Objective: Periprosthetic fracture in total hip arthroplasty (THA) can be catastrophic, and early detection and appropriate management are vital to the overall prognosis. This study aimed to describe and summarize the features of undetected intraoperative periprosthetic femoral fractures (IPFFs) in primary THA patients and treatment measures and to review the relevant literature.

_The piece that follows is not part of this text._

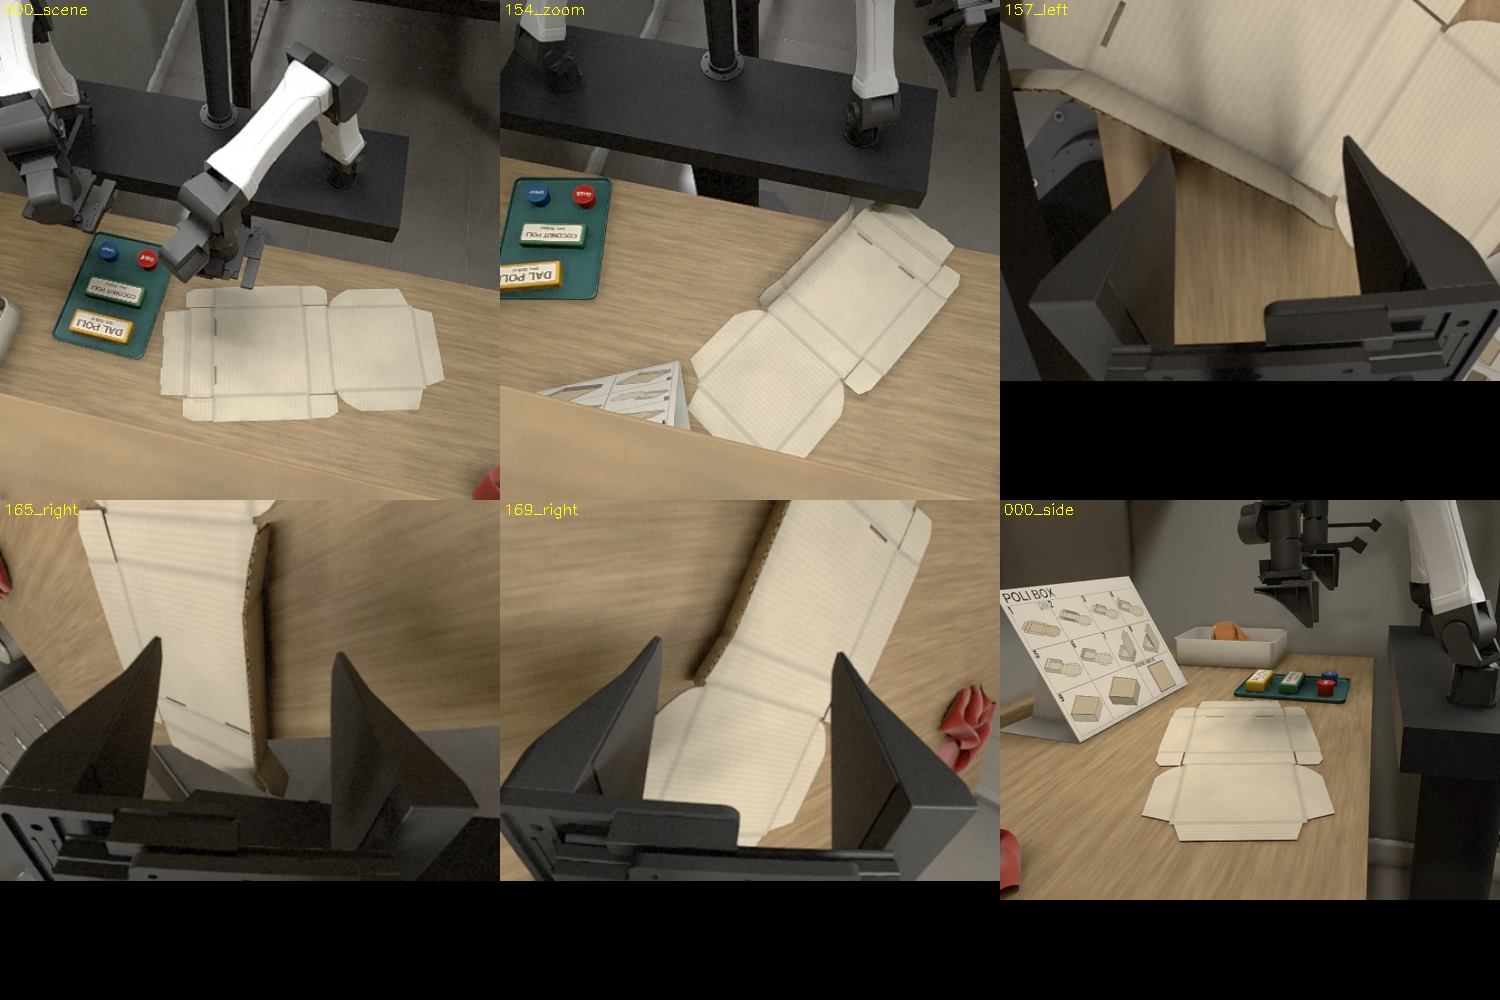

Methods: We reviewed a total of 6350 primary THAs performed at our institution between January 2013 and December 2020 and screened all IPFFs. Of 138 IPFFs, 24 were undetected and met the inclusion criteria. We recorded and compared basic patient and operative information and measured some parameters to evaluate canal morphologies based on preoperative radiographs. We also compared fracture line characteristics using postoperative radiographs to summarize the features of intraoperative fractures and propose treatment strategies. The Kolmogorov-Smirnov test was used to test the normality of the variable distributions. Measured parameters in all groups were analyzed using one-way analysis of variance and compared using Dunnett's test. The χ and Fisher exact tests were used to compare reoperation rates across the groups. Interrater and intrarater reliability were evaluated by intraclass correlation coefficients.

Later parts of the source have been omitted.